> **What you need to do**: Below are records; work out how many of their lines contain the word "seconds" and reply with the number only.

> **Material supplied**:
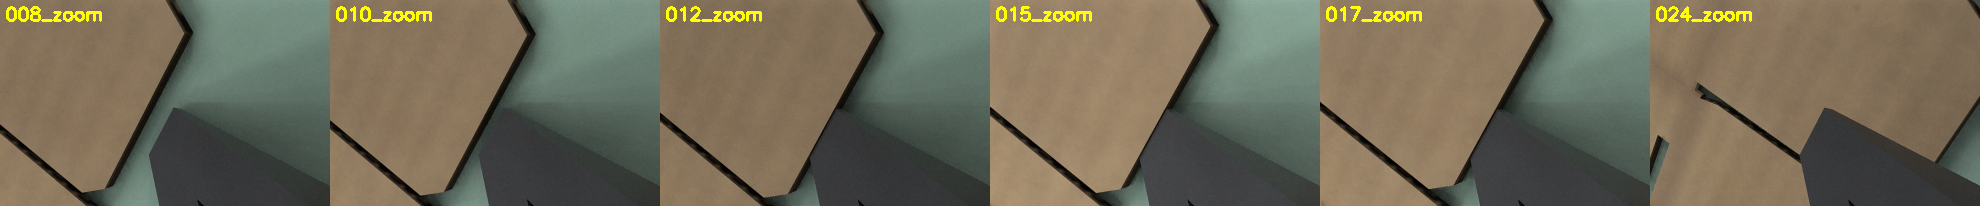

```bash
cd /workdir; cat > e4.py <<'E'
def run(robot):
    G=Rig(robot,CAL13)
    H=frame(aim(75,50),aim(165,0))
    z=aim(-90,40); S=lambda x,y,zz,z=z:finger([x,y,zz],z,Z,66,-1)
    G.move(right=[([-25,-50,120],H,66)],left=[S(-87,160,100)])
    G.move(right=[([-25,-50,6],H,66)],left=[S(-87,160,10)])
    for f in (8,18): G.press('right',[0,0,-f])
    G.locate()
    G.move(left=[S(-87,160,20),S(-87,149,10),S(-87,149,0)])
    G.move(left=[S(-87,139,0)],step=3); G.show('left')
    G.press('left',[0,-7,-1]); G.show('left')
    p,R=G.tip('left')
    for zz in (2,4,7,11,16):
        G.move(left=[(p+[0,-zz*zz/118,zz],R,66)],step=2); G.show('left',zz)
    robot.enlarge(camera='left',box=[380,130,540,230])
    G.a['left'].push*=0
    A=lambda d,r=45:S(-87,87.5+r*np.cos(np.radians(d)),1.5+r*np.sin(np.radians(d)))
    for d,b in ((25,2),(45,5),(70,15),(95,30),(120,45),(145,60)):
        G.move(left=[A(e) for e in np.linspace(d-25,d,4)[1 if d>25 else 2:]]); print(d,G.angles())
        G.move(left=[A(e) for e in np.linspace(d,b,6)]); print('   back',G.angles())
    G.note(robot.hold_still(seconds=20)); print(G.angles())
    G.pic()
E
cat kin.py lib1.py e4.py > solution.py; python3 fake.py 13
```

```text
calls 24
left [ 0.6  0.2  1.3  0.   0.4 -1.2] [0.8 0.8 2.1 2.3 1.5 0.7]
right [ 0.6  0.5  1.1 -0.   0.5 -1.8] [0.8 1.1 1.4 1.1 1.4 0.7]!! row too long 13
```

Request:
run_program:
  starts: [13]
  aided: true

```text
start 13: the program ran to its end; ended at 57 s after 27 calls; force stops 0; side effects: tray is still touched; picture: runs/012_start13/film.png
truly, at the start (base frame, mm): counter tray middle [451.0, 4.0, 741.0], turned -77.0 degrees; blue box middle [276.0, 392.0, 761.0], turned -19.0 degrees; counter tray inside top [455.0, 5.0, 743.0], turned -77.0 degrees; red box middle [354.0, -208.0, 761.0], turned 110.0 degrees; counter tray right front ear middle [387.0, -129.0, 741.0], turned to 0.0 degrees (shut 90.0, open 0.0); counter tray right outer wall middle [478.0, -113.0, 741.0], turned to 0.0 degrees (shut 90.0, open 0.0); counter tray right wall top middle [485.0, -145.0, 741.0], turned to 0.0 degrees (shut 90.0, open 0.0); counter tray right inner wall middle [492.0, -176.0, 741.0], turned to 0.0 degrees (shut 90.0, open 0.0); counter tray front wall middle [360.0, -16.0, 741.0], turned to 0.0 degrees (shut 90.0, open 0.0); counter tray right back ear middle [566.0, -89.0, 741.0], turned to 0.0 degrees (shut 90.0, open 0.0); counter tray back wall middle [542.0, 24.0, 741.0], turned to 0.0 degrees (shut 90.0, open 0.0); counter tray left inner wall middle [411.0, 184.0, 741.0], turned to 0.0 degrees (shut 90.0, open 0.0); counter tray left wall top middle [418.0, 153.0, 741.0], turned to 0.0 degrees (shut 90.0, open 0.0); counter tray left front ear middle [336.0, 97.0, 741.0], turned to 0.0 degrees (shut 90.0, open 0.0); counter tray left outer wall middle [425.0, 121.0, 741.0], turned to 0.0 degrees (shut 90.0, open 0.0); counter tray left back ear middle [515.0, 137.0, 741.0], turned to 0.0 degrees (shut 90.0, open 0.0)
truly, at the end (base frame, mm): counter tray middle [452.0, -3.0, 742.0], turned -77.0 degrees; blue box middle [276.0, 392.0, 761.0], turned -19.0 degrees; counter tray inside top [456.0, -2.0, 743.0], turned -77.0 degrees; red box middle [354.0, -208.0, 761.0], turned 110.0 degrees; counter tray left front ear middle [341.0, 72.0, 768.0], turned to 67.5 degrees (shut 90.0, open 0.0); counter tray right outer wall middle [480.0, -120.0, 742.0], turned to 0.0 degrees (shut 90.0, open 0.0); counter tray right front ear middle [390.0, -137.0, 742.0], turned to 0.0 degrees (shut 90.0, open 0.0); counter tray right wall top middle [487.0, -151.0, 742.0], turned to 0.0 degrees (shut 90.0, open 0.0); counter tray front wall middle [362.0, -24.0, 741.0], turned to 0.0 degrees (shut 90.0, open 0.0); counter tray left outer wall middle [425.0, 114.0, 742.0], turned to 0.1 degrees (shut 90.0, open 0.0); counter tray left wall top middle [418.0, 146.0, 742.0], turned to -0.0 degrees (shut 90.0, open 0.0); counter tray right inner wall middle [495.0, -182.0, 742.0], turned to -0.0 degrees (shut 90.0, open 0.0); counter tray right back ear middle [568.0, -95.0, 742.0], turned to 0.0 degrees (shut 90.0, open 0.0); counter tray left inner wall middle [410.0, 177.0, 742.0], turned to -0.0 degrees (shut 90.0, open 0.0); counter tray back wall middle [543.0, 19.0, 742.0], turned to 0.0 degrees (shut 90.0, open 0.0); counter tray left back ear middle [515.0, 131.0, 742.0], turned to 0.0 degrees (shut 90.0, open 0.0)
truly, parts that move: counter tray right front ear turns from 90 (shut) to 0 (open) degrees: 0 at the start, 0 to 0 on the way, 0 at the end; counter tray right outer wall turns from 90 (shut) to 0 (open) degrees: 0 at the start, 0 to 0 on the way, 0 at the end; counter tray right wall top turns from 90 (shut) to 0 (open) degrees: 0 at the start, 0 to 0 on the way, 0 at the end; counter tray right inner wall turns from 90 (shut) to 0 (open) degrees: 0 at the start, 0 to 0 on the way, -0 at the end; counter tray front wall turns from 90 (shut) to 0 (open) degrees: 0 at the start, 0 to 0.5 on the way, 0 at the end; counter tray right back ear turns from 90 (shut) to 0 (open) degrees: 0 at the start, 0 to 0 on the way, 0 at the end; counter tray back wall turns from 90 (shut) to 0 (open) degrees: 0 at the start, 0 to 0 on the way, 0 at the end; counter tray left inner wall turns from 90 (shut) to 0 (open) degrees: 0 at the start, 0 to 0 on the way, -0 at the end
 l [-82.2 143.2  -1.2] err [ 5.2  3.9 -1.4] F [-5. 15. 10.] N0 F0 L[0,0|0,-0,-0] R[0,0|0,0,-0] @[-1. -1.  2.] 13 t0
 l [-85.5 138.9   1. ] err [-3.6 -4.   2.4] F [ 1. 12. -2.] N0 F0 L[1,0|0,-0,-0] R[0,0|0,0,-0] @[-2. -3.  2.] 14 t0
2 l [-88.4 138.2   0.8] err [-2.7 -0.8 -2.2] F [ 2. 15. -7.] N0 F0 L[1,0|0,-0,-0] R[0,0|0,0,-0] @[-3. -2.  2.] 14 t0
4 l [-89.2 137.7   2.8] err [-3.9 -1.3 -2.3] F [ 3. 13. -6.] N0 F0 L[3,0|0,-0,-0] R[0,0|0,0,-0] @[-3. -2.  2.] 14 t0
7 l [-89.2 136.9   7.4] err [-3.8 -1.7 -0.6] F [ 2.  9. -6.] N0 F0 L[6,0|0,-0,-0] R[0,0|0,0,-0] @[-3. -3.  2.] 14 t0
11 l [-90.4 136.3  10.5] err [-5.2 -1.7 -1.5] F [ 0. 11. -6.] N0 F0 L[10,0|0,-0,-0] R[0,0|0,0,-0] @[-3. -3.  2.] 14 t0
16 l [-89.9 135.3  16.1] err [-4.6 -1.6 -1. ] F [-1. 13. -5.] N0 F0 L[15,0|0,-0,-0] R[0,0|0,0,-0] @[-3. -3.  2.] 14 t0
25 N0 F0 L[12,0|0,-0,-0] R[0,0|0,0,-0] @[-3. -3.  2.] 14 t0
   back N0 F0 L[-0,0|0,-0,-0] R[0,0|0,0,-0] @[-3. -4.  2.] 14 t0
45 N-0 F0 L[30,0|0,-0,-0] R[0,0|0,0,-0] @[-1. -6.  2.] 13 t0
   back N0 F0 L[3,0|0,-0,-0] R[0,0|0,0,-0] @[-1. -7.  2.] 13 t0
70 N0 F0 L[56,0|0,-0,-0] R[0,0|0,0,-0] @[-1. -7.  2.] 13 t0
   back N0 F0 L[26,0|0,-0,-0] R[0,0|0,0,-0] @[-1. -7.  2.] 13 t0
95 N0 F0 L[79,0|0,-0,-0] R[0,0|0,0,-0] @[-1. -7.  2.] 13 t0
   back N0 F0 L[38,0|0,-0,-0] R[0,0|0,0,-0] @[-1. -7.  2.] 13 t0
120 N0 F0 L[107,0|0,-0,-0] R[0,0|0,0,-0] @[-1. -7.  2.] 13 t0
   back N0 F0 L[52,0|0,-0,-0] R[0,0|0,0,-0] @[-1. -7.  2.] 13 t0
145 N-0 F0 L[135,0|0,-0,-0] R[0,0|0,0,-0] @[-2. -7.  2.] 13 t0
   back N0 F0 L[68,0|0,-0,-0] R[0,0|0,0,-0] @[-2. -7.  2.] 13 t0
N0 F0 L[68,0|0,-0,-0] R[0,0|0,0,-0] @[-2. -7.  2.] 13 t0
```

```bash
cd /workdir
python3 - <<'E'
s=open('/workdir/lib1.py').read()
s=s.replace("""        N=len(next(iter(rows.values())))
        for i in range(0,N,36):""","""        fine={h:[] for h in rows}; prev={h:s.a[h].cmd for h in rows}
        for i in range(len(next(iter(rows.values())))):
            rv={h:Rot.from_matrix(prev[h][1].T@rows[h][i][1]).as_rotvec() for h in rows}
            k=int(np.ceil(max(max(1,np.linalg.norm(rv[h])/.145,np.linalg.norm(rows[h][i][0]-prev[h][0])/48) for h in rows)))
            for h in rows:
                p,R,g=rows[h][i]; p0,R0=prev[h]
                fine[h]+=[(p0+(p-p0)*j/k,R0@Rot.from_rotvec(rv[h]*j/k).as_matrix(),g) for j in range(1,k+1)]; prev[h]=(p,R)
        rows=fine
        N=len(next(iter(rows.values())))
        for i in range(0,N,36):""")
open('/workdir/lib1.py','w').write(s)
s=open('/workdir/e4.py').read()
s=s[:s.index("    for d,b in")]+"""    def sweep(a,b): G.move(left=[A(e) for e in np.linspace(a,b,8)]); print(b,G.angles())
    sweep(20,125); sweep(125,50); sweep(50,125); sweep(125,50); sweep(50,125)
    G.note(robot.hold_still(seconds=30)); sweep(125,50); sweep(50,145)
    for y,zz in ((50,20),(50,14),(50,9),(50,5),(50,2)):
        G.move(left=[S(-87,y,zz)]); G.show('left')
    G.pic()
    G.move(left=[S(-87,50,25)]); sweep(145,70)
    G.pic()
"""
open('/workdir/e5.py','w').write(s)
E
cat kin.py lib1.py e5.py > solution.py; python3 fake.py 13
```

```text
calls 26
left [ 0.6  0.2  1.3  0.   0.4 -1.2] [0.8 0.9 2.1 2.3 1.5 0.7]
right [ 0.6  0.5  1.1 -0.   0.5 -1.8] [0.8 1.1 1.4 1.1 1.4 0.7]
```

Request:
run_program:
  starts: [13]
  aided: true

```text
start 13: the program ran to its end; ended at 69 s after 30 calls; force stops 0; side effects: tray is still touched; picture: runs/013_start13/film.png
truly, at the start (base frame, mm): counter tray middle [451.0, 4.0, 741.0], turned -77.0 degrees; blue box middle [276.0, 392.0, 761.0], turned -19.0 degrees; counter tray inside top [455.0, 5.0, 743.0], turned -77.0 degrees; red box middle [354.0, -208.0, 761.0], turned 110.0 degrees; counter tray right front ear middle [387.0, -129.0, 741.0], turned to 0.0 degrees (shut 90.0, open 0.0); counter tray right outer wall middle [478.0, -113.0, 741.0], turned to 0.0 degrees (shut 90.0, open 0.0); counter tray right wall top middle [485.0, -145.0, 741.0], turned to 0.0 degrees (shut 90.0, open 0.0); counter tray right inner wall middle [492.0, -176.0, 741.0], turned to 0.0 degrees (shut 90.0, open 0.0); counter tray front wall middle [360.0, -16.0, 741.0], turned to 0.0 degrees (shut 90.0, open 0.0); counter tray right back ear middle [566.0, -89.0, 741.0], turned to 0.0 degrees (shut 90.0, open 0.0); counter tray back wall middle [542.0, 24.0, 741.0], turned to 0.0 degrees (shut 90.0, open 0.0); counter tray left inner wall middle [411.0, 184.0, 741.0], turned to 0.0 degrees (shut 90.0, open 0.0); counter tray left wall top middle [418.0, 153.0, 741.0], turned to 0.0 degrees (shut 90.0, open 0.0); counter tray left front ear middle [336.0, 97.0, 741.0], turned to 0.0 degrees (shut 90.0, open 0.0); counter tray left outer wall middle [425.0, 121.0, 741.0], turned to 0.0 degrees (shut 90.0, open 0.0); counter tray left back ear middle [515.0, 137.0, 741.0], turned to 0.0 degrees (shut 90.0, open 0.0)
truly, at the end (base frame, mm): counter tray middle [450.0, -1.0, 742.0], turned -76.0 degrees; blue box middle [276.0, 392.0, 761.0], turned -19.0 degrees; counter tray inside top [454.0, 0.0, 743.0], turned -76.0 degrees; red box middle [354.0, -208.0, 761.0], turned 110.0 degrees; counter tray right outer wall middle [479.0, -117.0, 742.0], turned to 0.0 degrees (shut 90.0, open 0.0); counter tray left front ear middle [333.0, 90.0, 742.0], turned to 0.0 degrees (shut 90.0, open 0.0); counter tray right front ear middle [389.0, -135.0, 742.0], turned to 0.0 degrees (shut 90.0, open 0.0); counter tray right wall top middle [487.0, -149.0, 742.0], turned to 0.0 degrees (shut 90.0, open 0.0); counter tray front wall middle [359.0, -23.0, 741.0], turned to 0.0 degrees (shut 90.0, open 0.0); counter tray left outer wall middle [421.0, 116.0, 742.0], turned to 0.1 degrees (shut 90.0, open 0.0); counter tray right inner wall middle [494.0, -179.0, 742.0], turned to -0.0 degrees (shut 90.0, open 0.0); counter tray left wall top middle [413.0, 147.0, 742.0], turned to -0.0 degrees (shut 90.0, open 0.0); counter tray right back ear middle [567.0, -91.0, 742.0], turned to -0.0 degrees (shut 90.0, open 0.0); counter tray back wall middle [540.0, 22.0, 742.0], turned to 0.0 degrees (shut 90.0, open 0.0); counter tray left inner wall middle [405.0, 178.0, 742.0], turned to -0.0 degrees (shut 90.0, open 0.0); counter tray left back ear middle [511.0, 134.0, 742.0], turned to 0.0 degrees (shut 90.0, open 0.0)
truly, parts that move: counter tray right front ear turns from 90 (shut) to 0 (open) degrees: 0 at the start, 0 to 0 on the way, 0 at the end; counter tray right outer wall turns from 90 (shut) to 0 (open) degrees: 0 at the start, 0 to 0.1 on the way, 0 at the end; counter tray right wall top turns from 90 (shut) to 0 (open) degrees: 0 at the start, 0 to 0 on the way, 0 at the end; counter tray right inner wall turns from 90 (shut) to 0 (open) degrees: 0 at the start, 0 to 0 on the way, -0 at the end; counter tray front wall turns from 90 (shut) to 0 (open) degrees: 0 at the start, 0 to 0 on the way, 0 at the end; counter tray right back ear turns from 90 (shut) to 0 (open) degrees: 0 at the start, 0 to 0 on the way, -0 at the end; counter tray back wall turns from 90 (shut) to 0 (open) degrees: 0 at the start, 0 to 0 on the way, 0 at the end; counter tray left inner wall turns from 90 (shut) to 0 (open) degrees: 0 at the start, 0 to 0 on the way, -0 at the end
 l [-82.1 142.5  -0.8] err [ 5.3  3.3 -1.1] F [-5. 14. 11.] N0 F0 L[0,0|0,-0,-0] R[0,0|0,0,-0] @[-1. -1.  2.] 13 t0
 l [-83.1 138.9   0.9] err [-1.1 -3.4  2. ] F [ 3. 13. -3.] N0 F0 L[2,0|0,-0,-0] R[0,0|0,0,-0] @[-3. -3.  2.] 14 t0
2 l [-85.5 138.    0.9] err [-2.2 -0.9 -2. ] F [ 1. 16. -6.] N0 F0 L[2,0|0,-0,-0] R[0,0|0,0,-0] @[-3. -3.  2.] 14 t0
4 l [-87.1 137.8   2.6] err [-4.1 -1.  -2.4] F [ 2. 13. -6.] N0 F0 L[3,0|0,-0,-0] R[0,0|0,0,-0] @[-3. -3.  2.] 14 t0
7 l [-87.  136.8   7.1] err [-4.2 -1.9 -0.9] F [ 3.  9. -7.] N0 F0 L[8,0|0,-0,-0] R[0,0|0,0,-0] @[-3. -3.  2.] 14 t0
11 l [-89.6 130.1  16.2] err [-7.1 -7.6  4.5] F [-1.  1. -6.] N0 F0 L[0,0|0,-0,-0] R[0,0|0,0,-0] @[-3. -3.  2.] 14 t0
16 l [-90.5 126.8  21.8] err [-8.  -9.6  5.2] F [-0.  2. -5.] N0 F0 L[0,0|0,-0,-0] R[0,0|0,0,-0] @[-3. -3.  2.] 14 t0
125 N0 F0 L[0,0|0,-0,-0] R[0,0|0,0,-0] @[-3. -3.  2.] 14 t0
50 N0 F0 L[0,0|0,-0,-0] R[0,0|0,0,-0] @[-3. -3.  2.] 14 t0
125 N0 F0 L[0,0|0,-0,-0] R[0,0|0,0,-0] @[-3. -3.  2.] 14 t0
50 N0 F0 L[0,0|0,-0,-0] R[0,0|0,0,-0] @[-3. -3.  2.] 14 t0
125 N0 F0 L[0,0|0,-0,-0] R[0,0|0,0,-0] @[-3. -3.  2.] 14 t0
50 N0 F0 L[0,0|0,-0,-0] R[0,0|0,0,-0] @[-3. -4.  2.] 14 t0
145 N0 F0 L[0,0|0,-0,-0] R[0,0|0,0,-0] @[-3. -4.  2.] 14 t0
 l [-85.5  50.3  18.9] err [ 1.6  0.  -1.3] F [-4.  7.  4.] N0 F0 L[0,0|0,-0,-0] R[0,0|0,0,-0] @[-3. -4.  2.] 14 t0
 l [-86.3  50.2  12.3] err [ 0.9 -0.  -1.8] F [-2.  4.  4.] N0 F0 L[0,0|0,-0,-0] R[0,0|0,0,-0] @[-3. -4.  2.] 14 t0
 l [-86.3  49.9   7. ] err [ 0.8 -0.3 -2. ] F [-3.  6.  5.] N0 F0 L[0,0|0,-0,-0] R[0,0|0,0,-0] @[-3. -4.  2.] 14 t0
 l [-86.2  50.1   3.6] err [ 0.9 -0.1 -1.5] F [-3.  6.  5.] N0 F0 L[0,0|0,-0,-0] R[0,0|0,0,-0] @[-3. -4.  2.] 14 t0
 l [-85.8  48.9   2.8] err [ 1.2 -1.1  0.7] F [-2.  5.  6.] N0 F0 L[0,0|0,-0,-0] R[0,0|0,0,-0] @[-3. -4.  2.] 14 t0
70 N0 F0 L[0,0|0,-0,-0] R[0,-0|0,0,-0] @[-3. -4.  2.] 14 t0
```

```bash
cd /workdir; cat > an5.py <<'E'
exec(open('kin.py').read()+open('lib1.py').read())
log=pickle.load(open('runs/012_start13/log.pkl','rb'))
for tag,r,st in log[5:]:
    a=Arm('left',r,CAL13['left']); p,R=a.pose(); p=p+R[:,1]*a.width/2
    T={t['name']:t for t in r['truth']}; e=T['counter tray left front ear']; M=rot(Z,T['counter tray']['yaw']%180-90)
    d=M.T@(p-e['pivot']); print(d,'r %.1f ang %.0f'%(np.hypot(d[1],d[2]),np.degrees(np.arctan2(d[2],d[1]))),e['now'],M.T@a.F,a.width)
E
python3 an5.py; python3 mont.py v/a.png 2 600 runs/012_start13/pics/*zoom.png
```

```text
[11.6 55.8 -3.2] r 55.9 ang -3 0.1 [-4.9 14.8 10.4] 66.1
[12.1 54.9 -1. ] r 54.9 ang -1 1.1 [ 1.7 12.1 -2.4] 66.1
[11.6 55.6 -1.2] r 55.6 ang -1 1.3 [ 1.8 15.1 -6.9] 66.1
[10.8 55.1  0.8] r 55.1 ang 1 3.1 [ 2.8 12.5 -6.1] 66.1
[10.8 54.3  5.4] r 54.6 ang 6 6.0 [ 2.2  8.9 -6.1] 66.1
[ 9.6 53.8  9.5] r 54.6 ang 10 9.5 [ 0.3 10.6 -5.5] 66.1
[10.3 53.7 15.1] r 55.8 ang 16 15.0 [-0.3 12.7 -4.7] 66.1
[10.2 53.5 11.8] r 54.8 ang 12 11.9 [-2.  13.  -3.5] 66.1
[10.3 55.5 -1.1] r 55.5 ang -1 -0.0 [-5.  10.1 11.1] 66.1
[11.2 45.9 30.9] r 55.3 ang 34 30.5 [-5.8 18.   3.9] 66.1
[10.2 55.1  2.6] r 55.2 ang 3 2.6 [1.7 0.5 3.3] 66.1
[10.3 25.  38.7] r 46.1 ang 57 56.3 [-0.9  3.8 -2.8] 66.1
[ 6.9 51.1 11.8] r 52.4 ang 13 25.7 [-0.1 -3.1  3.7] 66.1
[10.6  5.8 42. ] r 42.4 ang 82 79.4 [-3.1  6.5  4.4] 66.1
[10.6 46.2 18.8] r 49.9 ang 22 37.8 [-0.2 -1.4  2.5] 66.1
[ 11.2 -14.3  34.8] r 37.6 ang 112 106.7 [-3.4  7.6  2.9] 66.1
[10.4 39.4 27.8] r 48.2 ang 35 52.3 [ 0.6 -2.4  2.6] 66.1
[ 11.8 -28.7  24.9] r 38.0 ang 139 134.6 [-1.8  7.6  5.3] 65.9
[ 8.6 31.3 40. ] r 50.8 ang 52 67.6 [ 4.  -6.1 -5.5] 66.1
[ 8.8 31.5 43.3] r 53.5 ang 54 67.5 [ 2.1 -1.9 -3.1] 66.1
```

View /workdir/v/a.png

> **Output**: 2